Farmed Fish Ate Melamine: FDA

It's not clear how much, if any, contaminated stock made it to stores.

By Steven Reinberg
HealthDay Reporter

Tuesday, May 8, 2007; 12:00 AM

Copyright © 2007 ScoutNews, LLC. All rights reserved.

TUESDAY, May 8 (HealthDay News) -- After finding its way to America's dinner tables via pork and chicken, the melamine contaminant in recalled pet food may have also been fed to farmed fish, federal health officials announced Tuesday.

Levels of melamine in the fish are probably far too small to affect human health, stressed officials at the U.S. Food and Drug Administration and the U.S. Department of Agriculture.

The FDA has so far not disclosed which fish farms received the contaminated food, or how many fish, of what type, may have eaten it.

"We have a preliminary list of fish farms, but I can't share it with you," Dr. David Acheson, the FDA's assistant commissioner for food protection, told reporters at a teleconference.



It's also not clear how much of the potentially tainted fish -- if any -- has made it to supermarkets. But Acheson noted that at least one firm's fish had not yet reached a size suitable for sale.

In addition, he said, the contaminated material used in the pet food and imported from China turns out to be wheat flour, not wheat gluten or rice protein concentrate, as had been widely reported.

"We have discovered that the wheat gluten and rice protein was mislabeled," Acheson said. "It actually contained wheat flour contaminated with melamine and melamine-related compounds.
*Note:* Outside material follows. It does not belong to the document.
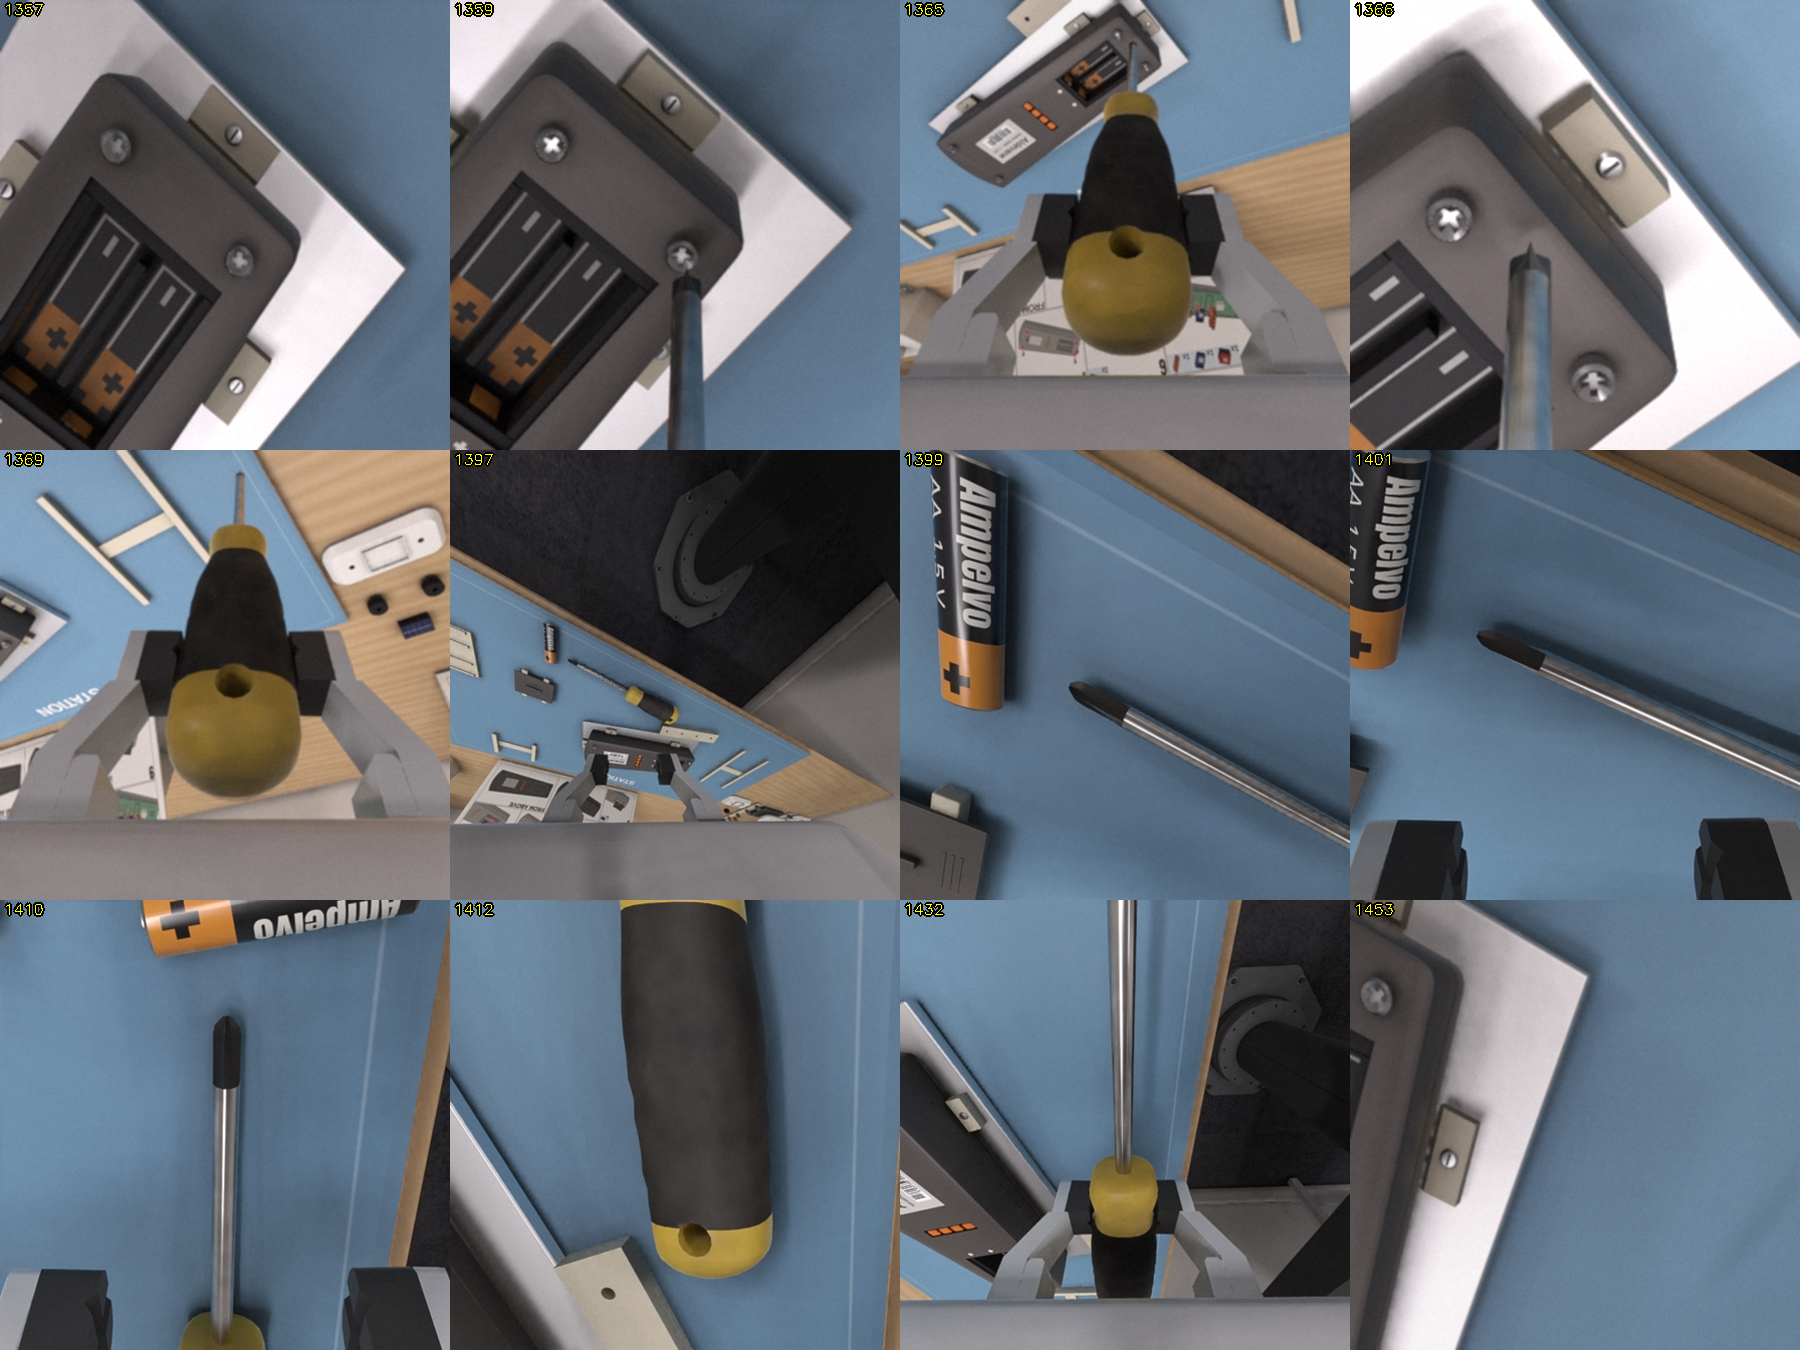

These are from the two Chinese firms we have already identified."

Some of the mislabeled wheat flour was shipped first to Canada and then to the United States as fish meal used to feed commercially raised fish, Acheson said.

However, he added, "the levels we are seeing in the fish meal is comparable to that seen in other feed. We have no reason to believe that this is harmful to humans."

Acheson also told reporters that Canadian officials were aware of the contamination. "We used it to make pet food. They used it to make fish meal," he said. Officials said the investigation is ongoing.

U.S. officials have contended that companies in China added melamine, a compound often used to create fire-retardant products, to exported wheat flour, later used in pet food manufacture. The addition of melamine can falsely inflate the protein content in the foods.